It is worthy of remark that a certain speculative writer of quasi-scientific repute, writing long before the Martian invasion, did forecast for man a final structure not unlike the actual Martian condition....He pointed out – writing in a foolish facetious tone – that the perfection of mechanical appliances must ultimately supersede limbs, the perfection of chemical devices, digestion-that such organs as hair, external nose, teeth, ears, chin, were no longer essential parts of the human being, and that the tendency of natural selection would lie in the direction of their steady diminution through the coming ages. The brain alone remained a cardinal necessity. Only one other part of the body had a strong case for survival, and that was the hand, “teacher and agent of the brain.” While the rest of the body dwindled, the hands would grow larger....To me it is quite credible that the Martians may be descended from beings not unlike ourselves, by a gradual development of brain and hands (the latter giving rise to the two bunches of delicate tentacles at last) at the expense of the rest of the body. Without the body the brain would of course become a more selfish intelligence, without any of the emotional substratum of the human being. (Wells 203-204)
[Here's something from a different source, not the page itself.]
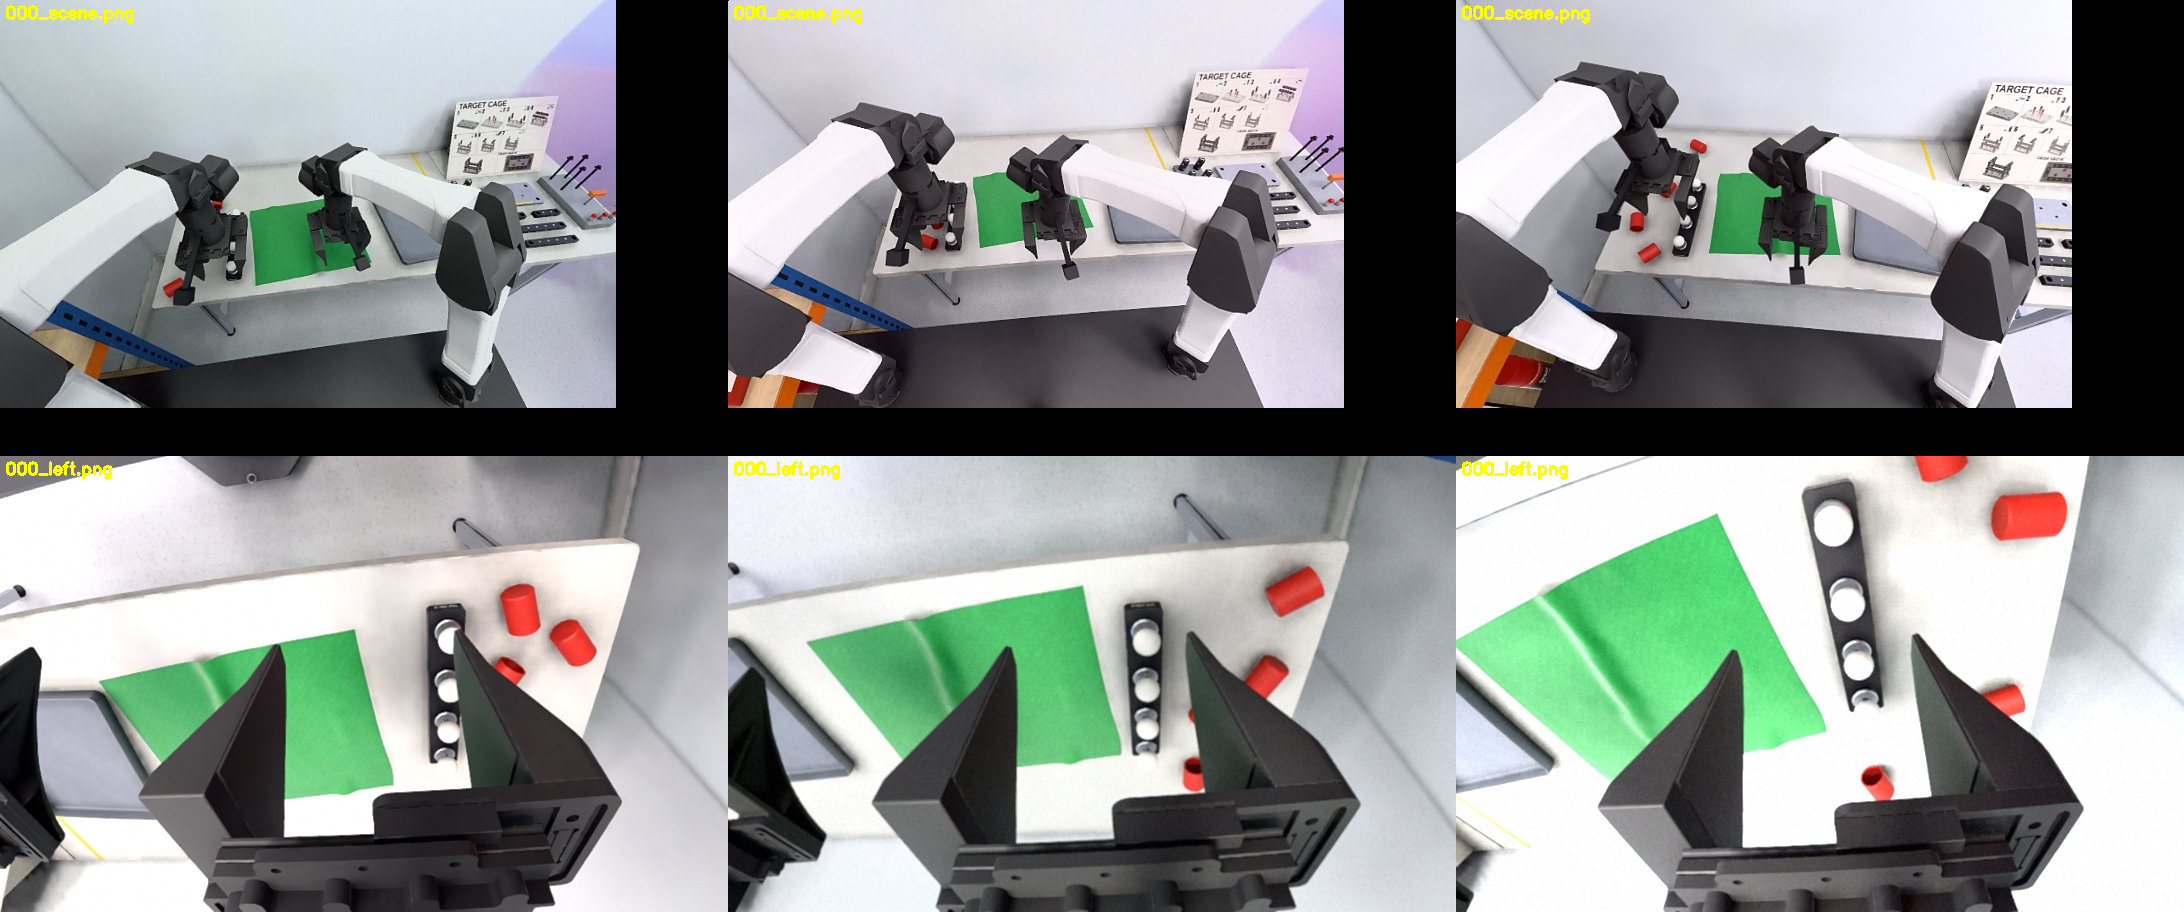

From The Battle of Dorking:

We thought we could go on building and multiplying for ever.... People in those days thought it quite a matter of course to bring a dozen children into the world – or, as it used to be said, Providence sent them that number of babies...Besides, in those days young men could be sent out to India, or into the army or navy; and even then emigration was not uncommon, although not the regular custom it is now....Fools that we were! We thought that all this wealth and prosperity were sent us by Providence, and could not stop coming. In our blindness, we did not see that we were merely a big workshop, making up the things which came from all parts of the world; and that if other nations stopped sending us raw goods to work up, we could not produce them ourselves. True, we had in those days an advantage in our cheap coal and iron; and had we taken care not to waste the fuel, it might have lasted us longer. But even then there were signs that coal and iron would soon become cheaper in other parts; while as to food and other things, England was not better off than it is now. We were so rich simply because other nations from all parts of the world were in the habit of sending their goods to us to be sold or manufactured; and we thought that this would last forever. And so, perhaps, it might have lasted, if we had only taken proper means to keep it; but, in our folly, we were too careless even to insure our prosperity, and after the course of trade was turned away it would not come back again. (Chesney 6-7)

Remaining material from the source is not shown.